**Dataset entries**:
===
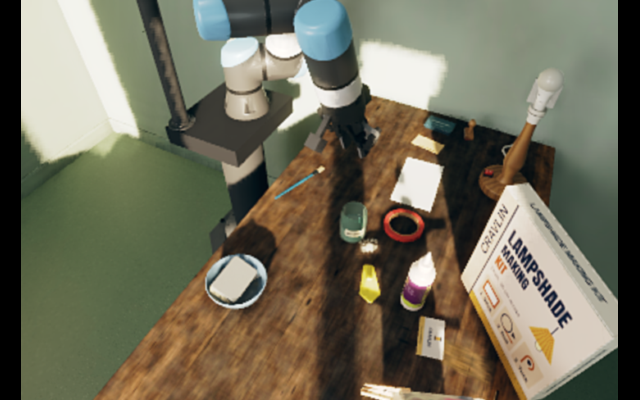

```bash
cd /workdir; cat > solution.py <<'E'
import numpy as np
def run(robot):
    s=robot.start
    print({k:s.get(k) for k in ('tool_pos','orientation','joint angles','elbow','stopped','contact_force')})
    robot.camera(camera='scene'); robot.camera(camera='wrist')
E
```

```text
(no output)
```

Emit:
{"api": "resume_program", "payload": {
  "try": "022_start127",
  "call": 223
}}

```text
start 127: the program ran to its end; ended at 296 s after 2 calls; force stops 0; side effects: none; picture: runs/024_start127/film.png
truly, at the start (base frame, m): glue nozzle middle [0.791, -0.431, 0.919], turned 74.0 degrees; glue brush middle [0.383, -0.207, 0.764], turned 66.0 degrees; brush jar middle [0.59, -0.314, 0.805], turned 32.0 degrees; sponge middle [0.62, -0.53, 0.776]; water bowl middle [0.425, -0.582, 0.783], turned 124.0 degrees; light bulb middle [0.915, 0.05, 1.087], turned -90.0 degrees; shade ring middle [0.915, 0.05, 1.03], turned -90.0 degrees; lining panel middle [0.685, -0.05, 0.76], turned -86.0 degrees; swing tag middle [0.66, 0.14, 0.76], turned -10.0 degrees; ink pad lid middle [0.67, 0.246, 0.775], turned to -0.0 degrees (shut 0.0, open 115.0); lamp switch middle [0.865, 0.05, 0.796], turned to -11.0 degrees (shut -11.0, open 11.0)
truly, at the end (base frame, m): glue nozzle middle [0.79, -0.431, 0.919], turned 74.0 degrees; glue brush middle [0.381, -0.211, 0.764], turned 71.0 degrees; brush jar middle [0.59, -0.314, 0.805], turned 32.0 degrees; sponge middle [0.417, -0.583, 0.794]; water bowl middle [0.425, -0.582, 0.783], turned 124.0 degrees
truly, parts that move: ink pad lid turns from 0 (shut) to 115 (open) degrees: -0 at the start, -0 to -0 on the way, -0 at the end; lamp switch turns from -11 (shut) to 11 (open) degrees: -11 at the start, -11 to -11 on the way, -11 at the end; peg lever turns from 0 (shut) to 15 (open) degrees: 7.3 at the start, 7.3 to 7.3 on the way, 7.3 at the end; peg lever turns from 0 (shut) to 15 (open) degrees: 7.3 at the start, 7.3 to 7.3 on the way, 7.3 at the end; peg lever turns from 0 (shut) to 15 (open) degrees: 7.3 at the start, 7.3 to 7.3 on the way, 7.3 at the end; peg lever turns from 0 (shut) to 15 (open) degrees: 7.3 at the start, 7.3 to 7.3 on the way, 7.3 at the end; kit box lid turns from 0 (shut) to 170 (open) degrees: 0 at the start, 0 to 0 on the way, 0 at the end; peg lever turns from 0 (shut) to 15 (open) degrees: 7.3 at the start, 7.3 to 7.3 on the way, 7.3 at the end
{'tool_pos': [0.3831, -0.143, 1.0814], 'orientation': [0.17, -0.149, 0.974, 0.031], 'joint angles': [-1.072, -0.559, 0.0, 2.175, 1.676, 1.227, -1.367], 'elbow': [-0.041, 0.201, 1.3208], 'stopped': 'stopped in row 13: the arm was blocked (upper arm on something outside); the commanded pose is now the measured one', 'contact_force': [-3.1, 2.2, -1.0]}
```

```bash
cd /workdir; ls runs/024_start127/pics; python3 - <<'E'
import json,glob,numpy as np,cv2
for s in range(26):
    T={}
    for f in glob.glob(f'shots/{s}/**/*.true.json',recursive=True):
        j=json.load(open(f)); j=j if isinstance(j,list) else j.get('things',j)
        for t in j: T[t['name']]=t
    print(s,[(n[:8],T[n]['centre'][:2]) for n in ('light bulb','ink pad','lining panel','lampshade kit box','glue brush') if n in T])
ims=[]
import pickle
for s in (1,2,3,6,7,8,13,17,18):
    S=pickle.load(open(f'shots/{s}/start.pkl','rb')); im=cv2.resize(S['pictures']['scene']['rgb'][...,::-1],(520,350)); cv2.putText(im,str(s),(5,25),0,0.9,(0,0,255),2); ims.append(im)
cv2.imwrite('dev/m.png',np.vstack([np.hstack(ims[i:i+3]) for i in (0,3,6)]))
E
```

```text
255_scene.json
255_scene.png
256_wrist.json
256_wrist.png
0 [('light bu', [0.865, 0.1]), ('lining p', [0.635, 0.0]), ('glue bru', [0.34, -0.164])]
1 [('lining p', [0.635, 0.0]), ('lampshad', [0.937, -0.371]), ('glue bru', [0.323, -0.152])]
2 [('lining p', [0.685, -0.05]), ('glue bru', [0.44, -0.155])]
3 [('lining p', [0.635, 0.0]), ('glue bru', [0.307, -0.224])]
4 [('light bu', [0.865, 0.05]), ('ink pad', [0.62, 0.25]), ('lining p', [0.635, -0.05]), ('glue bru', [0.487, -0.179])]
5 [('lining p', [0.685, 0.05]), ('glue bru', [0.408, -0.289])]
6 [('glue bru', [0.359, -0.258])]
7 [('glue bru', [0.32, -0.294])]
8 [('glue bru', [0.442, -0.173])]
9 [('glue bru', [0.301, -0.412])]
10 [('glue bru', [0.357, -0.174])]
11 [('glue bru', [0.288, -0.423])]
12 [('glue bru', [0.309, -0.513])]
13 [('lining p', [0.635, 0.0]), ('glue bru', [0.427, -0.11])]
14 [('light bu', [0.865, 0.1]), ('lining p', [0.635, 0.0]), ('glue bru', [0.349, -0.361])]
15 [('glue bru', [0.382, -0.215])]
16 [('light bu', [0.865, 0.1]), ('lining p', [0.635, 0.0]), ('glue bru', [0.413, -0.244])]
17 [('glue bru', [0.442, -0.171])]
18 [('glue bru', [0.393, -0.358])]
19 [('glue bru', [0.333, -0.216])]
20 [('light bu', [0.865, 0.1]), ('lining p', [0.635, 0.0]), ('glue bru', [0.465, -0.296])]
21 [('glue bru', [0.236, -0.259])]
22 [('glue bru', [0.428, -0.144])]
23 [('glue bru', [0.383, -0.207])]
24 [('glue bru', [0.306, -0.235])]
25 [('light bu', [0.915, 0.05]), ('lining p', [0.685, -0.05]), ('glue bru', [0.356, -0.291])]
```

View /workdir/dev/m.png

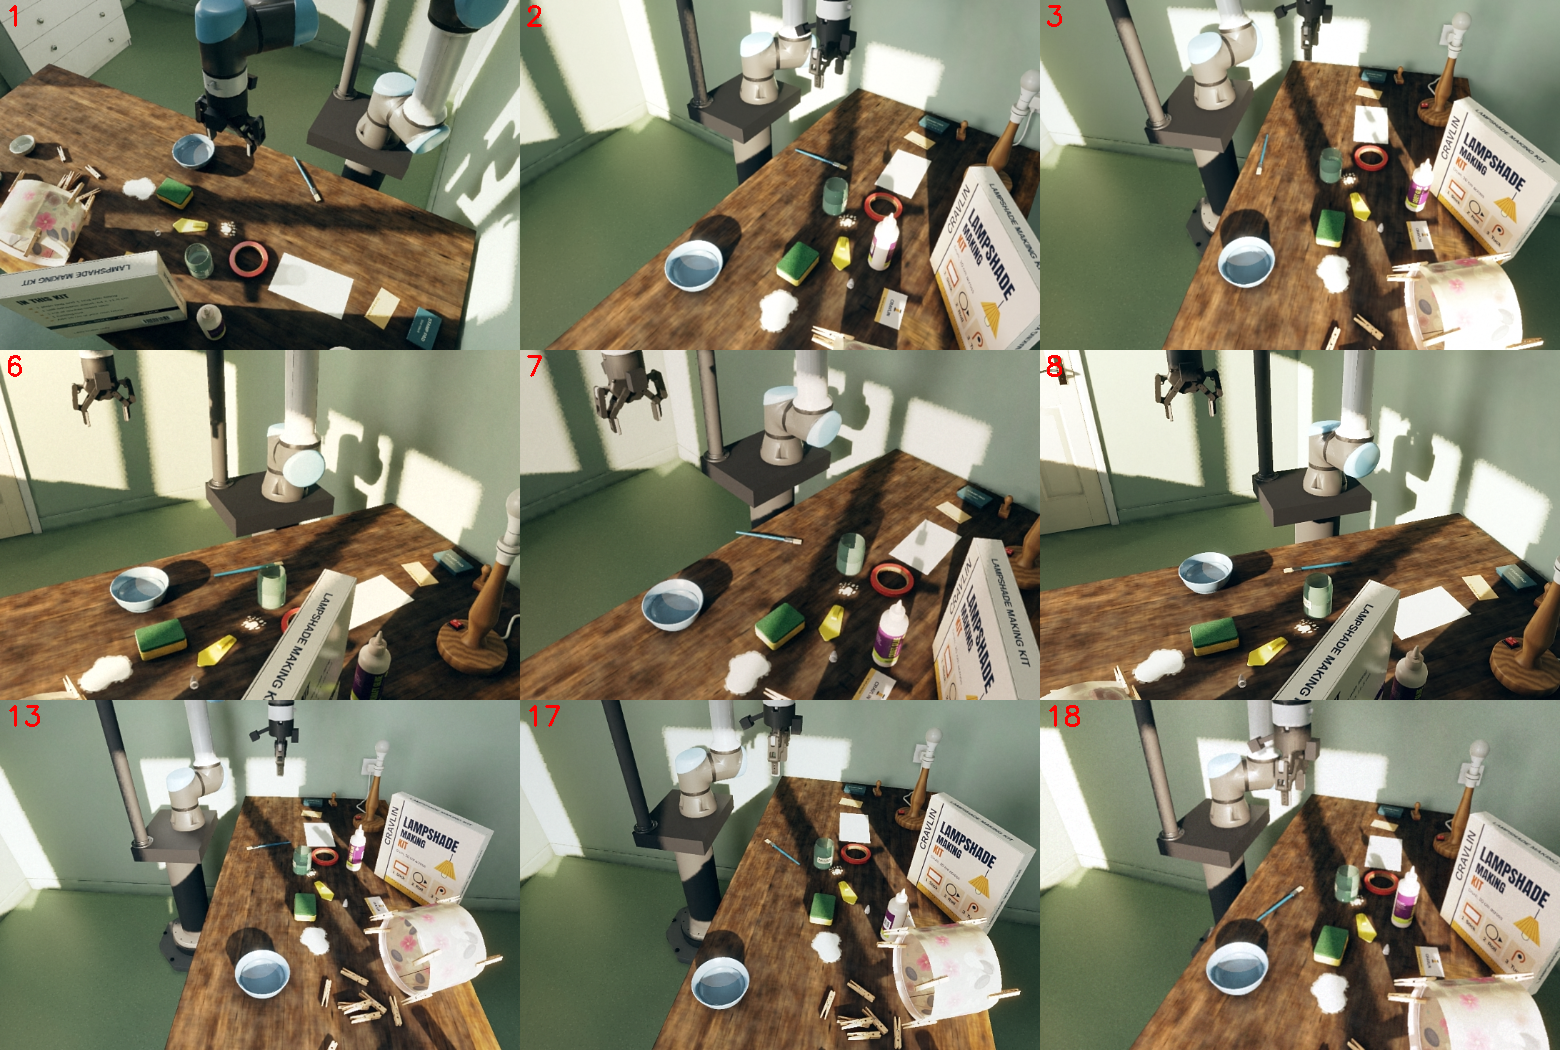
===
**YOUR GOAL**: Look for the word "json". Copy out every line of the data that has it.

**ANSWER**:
import json,glob,numpy as np,cv2
    for f in glob.glob(f'shots/{s}/**/*.true.json',recursive=True):
        j=json.load(open(f)); j=j if isinstance(j,list) else j.get('things',j)
255_scene.json
256_wrist.json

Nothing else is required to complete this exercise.